Wednesday is the first day of the traditional signing period, when a high school senior can ink a National Letter of Intent as a binding commitment to his college program of choice. Signings will continue until April 1.

In December, a three-day signing period was introduced for the first time, and it was embraced by student-athletes and college programs in a big way, especially on the FBS level.

In the FCS, 83 schools announced signings and the NCAA said the number of early NLIs was 41 percent of those signed on average the last two years.

“It takes a lot of pressure off the month of January,” said coach Mike Houston of FCS runner-up James Madison. “I don’t think you realized how much it would change the month of January. Now all of a sudden, instead of running around trying to sign or keep committed 16 or however many kids, you’re really only managing two or three. In our situation, because you signed 13 back in December, it does allow you to really focus on those two or three guys really hard.”

The December signing period has put extra emphasis on getting out in front of recruiting. The programs often host seniors for recruiting weekends, and they’ve traditionally been favored in December and January. But this past fall, some programs accelerated the hosting of recruits to gain quicker verbal commitments and, ultimately, December signings.

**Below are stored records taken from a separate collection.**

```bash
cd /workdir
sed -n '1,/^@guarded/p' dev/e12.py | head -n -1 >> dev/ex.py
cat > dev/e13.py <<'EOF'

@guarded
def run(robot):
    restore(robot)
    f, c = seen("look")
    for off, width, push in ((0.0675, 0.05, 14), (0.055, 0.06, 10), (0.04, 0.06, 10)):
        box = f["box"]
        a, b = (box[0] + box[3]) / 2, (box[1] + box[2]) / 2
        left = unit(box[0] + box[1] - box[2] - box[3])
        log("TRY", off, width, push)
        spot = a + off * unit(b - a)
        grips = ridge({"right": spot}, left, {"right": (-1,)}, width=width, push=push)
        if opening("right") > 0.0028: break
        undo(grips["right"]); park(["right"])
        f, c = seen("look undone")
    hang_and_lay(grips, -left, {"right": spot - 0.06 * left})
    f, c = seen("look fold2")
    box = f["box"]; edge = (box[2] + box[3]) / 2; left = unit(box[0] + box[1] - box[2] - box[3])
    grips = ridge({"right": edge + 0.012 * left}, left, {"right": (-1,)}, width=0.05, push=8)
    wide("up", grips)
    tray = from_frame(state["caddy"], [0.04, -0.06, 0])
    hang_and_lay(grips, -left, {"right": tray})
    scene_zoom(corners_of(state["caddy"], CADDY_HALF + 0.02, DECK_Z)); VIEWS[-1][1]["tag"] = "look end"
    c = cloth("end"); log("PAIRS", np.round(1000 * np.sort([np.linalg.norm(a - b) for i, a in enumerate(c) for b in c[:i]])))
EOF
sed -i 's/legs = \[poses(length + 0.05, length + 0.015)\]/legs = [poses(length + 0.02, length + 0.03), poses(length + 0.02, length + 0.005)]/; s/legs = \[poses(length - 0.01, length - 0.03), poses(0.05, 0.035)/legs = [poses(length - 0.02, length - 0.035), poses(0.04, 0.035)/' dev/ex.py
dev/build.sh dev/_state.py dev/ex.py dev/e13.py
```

It’s a juggling act that can stretch college programs thin in-season.

“The struggle I have here is that our recruiting is based on relationships, so it’s hard for us when we are preparing for a game on Saturday,” Eastern Washington coach Aaron Best said. “They are not going to see a ton of us as coaches, and they are going to be hosted by redshirts and others not playing. So they are not around the nucleus of what our locker room really entails. A veteran player can give a recruit three years of data a recruit instead of three months of data, and I think that’s important. You want to ask questions and get as much as you can from a player who has a lot of experience.”

Said Houston: “There’s no doubt the one thing that is the most noticeable to us is we’re going to have to do more in-season official visits. Especially if we end up continuing to play deep into the playoffs, you don’t have those December weekends for official visits, like so many of the FBS schools do or some of the FCS teams that aren’t deep playoff teams.”

Beginning this spring, some of the concerns can be alleviated by additional NCAA reform. Schools will have the opportunity to host juniors for official visits, starting on April 1 and continuing to the last Wednesday in June. Previously, the visits couldn’t occur before the start of the senior year, so the change will afford a student-athlete a longer recruiting window to make an informed decision.

Its use is expected to be greater on the FBS level than the FCS. However, with all the new rules, D-I programs that get the bulk of their recruits signed in December are spending time in January making assessments for the following year’s signing class.

“We can get on our 2019 class sooner because we have half of our class signed in December,” Best said. “In January, we can kind of multitask a bit by sewing up a few more 2018 players and then hit the ground running on the 2019 class. We want to speed things up and have an idea of where we are going to earmark our guys when we get out in the spring.”

While the traditional signing period has been made anticlimactic at many programs, the earlier recruiting process – embraced by players and schools alike – is here to stay.

(This is the second of a two-part story about the FCS recruiting cycle.)